Nous sommes dans le présent, où Paul rentre du Tadjikistan pour la France. En route, il est arrêté par la police, car il s’avère qu’un autre Paul Dédalus existe. Rien, en soi, d’exceptionnel, si ce n’est qu’il est né le même jour, au même endroit, et vit à Melbourne. C’est alors l’heure, pour Paul, de se rappeler, de raconter les raisons de ce dédoublement, et, au passage, de réécrire les grandes lignes de sa vie. Des grandes lignes qui se répartissent dans trois chapitres : l’enfance, avec la peur et le fantôme de la mère, puis le voyage en URSS, et, enfin, la jeunesse dans les années 80 et 90, qui englobera la grande majorité du film.

« Trois souvenirs de ma jeunesse se présente comme une remémoration poétique de l’existence, une réanimation du passé qui cherche à lui redonner vie. »

Restituer des souvenirs au cinéma permet de s’ouvrir de nombreuses perspectives et, également, d’opter pour des parti pris parfois radicaux.
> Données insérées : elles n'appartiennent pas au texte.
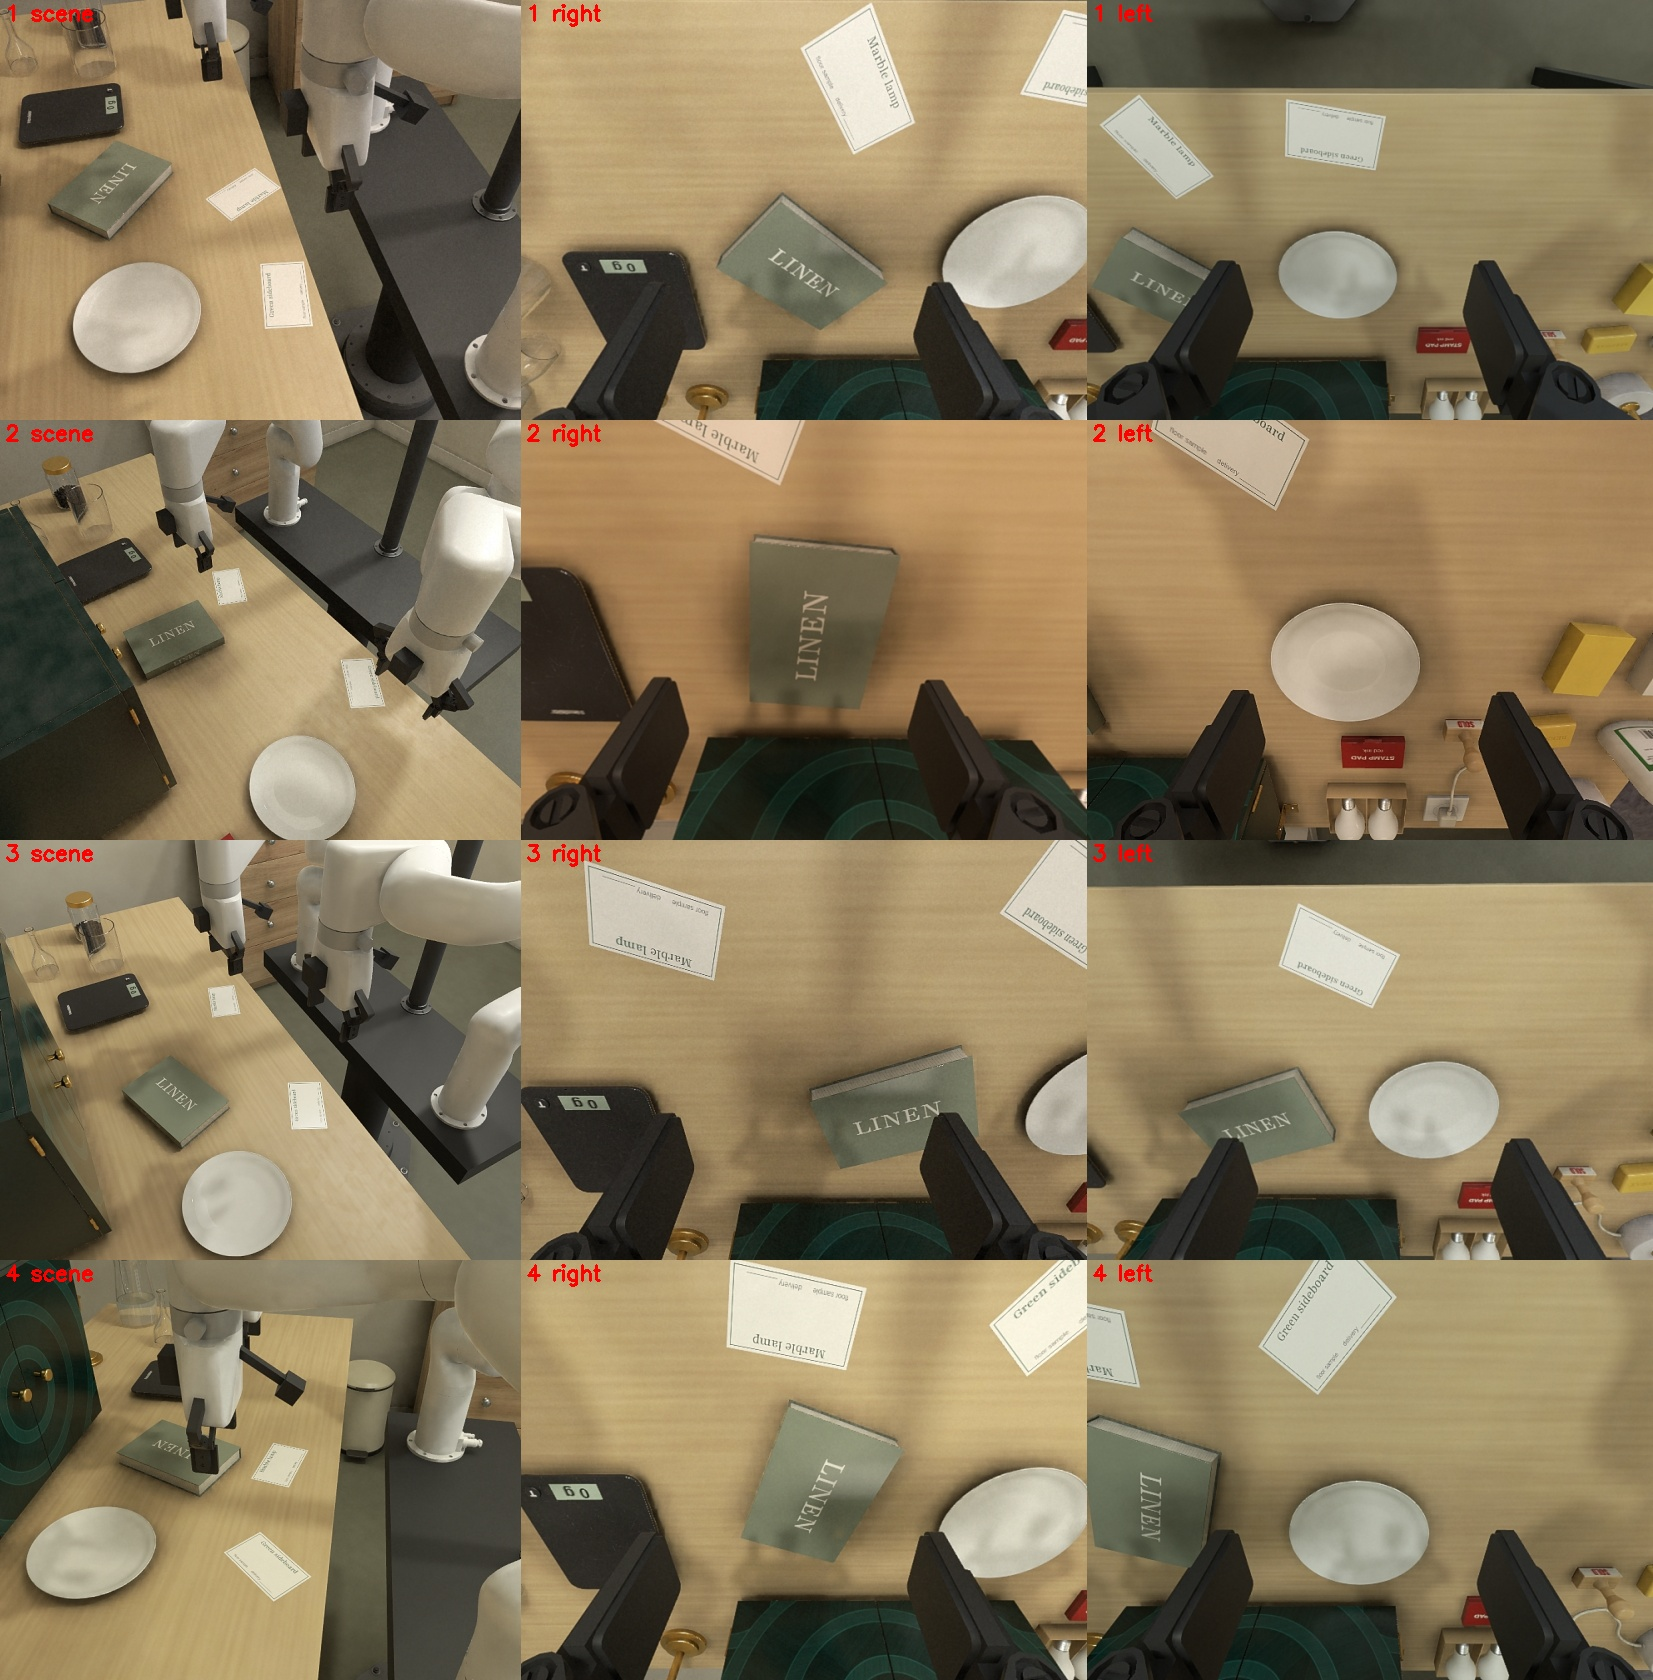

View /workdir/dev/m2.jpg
On peut, simplement, effectuer un flashback préalablement indiqué, sans effet de style ou, comme Tarkovski le fit avec Le Miroir, mélanger ces souvenirs, les altérer, les rendre malléables et presque inaccessibles. Dans Trois souvenirs de ma jeunesse, Desplechin se situe quelque part entre ces deux extrêmes, évoquant ces souvenirs de manière assez classique et explicite mais, surtout, en cherchant avant tout à les rendre vivants et à les relier au présent. On écrit une lettre en la dictant en regardant la caméra, on les manipule, on y intègre des éléments plus ou moins imaginaires… Trois souvenirs de ma jeunesse se présente comme une remémoration poétique de l’existence, une réanimation du passé qui cherche à lui redonner vie.

Mathieu Amalric dans Trois souvenirs de ma jeunesse (2015)
Mathieu Amalric dans Trois souvenirs de ma jeunesse (2015)

Il est donc, dans le film de Desplechin, surtout question de souvenirs et de nostalgie. La nostalgie d’une jeunesse insouciante, celle des années 80, de la chute du mur de Berlin, une jeunesse qui ne se pose pas de question et pour laquelle tout est possible. Pourtant, la chute du mur affecte Paul, car elle lui rappelle son voyage en URSS, et cet événement relègue définitivement cette époque au passé. Et Trois souvenirs de ma jeunesse s’intéresse tout particulièrement à la persistance des souvenirs, principalement matérialisés par Esther et centrés autour d’elle. Elle est l’image d’un amour opportun, passionné, platonique, torturé, conflictuel, elle est la somme de tous les amours, et le ciment de ce qui constitue la personne de Paul. Desplechin ne cherche pas à systématiquement répondre aux attentes du spectateur mais, pourtant, il parvient à le toucher grâce à la justesse avec laquelle il décrit les sentiments, au naturel de ses acteurs et à leur spontanéité. A ce jeu, Quentin Dolmaire est probablement le plus impressionnant, campant un jeune Paul plein d’énergie et de perspicacité, aux lignes de dialogue savoureuses, pleines d’intelligence et de mordant.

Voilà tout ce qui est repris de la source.